Almeno quattro motivi giustificano l’immediata segnalazione di questo libro: Dal sottovuoto – Poesie assetate d’aria, uscito nelle settimane scorse da Samuele Editore a cura di Matteo Bianchi (pp. 146, euro 6,99 nella versione ebook, cui farà seguito appena possibile l’edizione cartacea). L’occasione e il tema sono legati alla pandemia che stiamo attraversando. A comporlo le poesie di trentacinque poeti (una o due poesie a testa): alcuni giovani o molto giovani, altri meno, alcuni affermati o affermatissimi, altri ancora da scoprire o da scoprire del tutto, ma tutti dotati di una voce pura, originale, riconoscibile.
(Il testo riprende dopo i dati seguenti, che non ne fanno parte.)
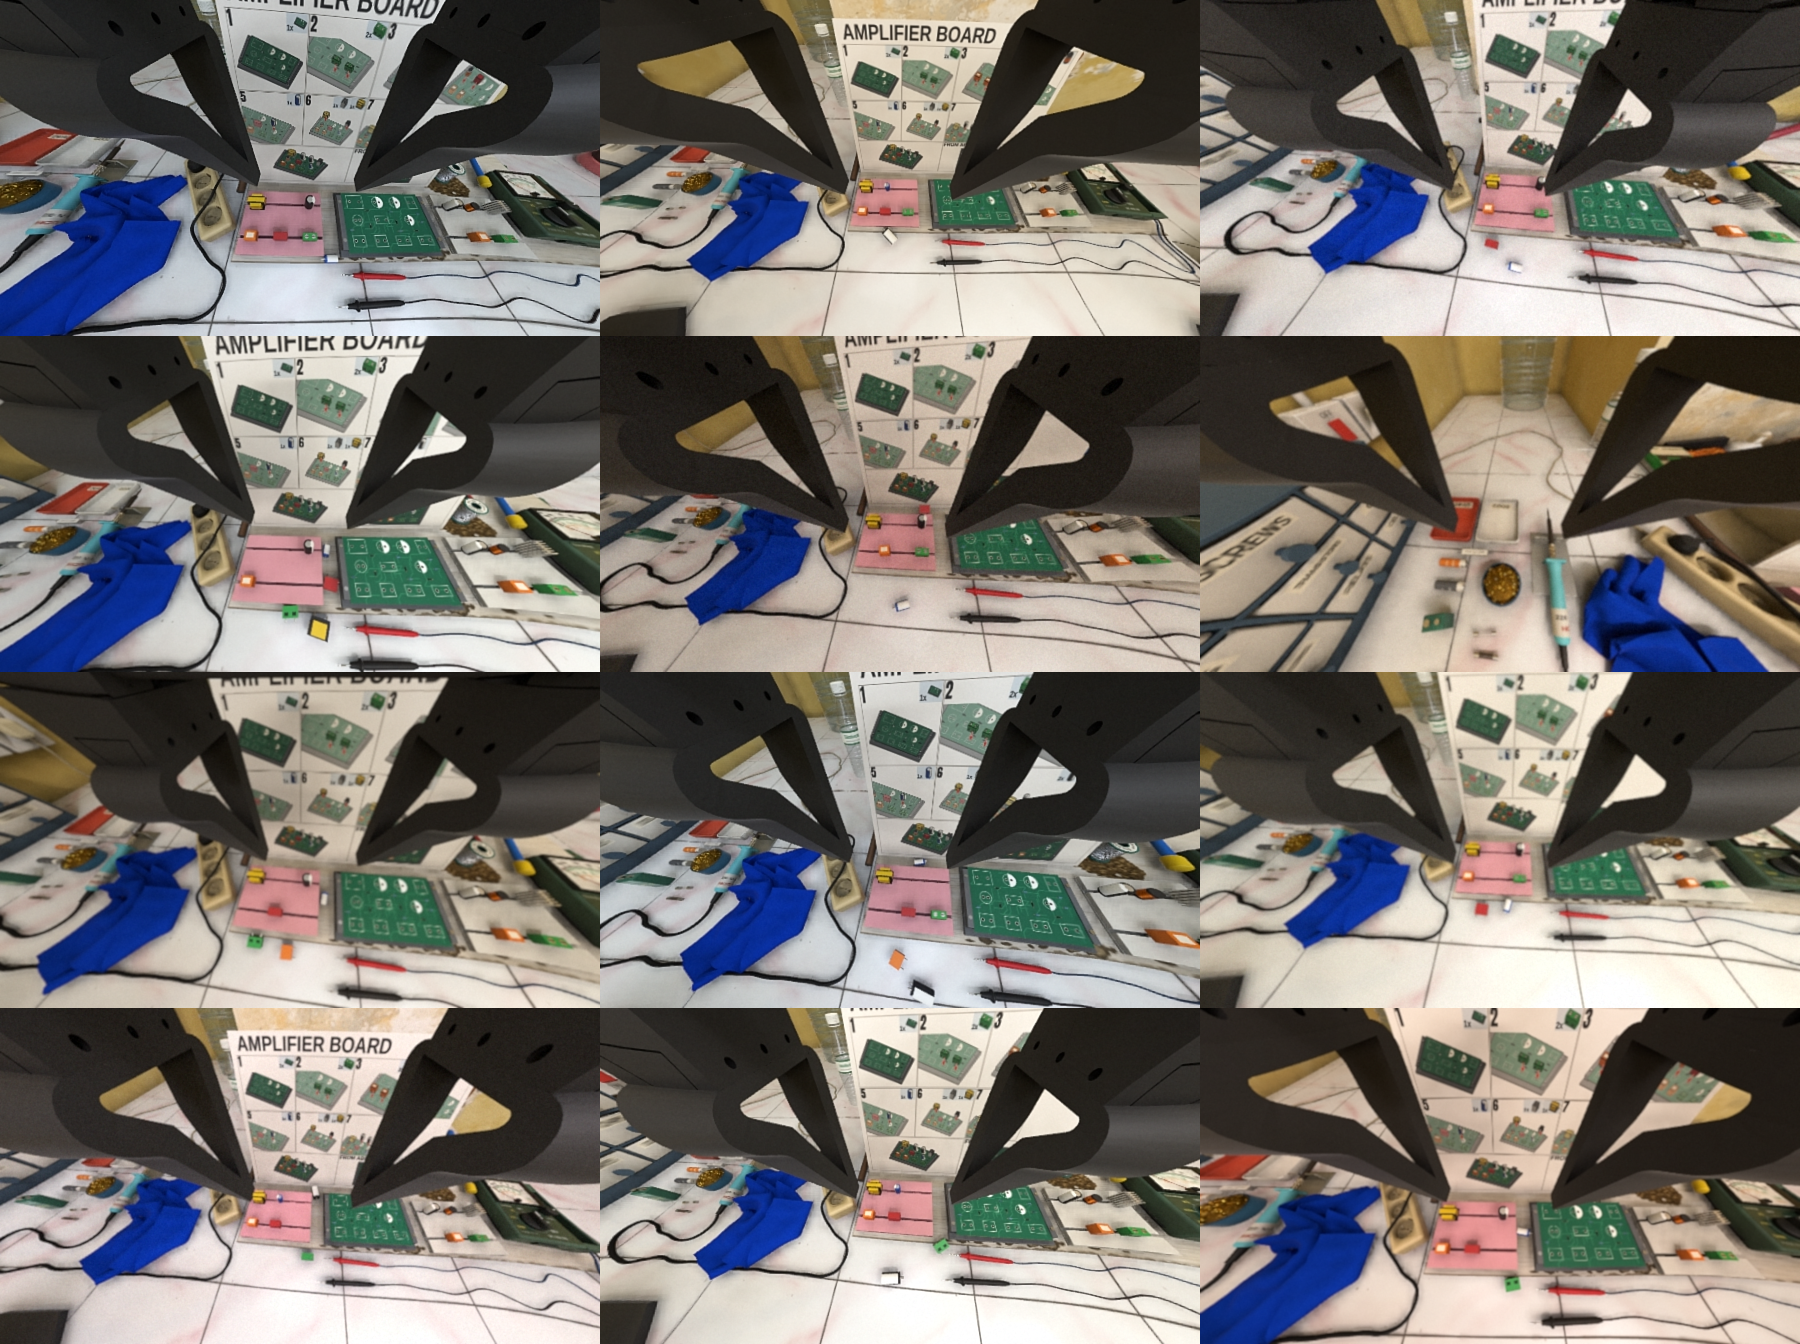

NOMINIAMO QUI ad esempio Franco Arminio, Maria Borio, Franco Buffoni, Anna Maria Carpi, Maurizio Cucchi, Tiziano Fratus, Franca Mancinelli, Gerardo Masuccio, Stella N’Dioku, Umberto Piersanti, Giancarlo Pontiggia, Rossella Pretto, Valentino Ronchi, Tiziano Scarpa, Gabriella Sica, Stefano Simoncelli, Luigia Sorrentino, Gianmario Villalta. Ma sono solo esempi, nella consapevolezza di fare un torto a tutti gli altri. Come si sa, la poesia d’occasione e quella su commissione generano sempre sospetto, e forse a ragione: quello di tradire il senso stesso della poesia, che dovrebbe provenire da moti propri, da una necessità di scrivere e non da un’induzione a farlo. In questo caso il rischio era doppio, appunto perché Dal sottovuoto raccoglie testi tanto d’occasione quanto su commissione. Ma quattro considerazioni, come si diceva, prevalgono su qualunque insidia.

La prima è che la metà dei proventi ricavati dalla vendita del libro sarà devoluta in beneficenza, a favore dell’emergenza sanitaria – e non è retorica: il bisogno di sostegno finanziario è reale, concreto. La seconda concerne la funzione della cultura, e della poesia: sarà decisiva non solo nel futuro, dal punto di vista ricostruttivo, ma è cruciale, o dovrebbe essere ammessa per tale, già adesso, fin da ora. Perché è la cultura, intesa nella sua dimensione sociale, di fruizione e condivisione collettiva delle idee, a generare il futuro, la vita, pensieri nuovi. E dove, se non nella letteratura e nella poesia, è contenuto più che in qualunque altro luogo il pensiero largo, aperto, rivolto «ad un avvenire di parola» – per citare Maurice Blanchot, in una pagina su René Char?

LA TERZA E LA QUARTA considerazione riguardano invece il merito. Anzitutto le poesie corrispondono alla voce dei loro autori. Vale a dire: come sono autentiche le voci degli autori, così sono autentici i loro testi qui raccolti, al di là del fatto di essere stati scritti su invito e su un tema predeterminato. In molti casi i versi raccolti superano il tema assegnato, lasciandoselo alle spalle o astraendosene. Sono poesie, cioè, il cui valore in molti casi trascende tout court il presente. Potremmo anche non sapere che sono state scritte in occasione del coronavirus, e continuerebbero a interpellarci comunque, anche domani, del confronto con l’ignoto, con la paura, con il vuoto. È il caso delle poesie di Gerardo Masuccio, Franca Mancinelli, Luigia Sorrentino. Ma sono, di nuovo, solo esempi. Infine (ed è la quarta, ultima considerazione), un valore autonomo va attribuito all’introduzione di Matteo Bianchi. Vi leggiamo riflessioni molto belle in sé stesse, a partire da una frase di Guido Ceronetti: «Dovremmo pronunciare ogni parola vera come fosse un’agonia o un testamento». Silenzio, rumore, raccoglimento: l’intento, ci spiega Bianchi, era quello di «liberare un vuoto interiore». Ed è anche questo il senso della poesia.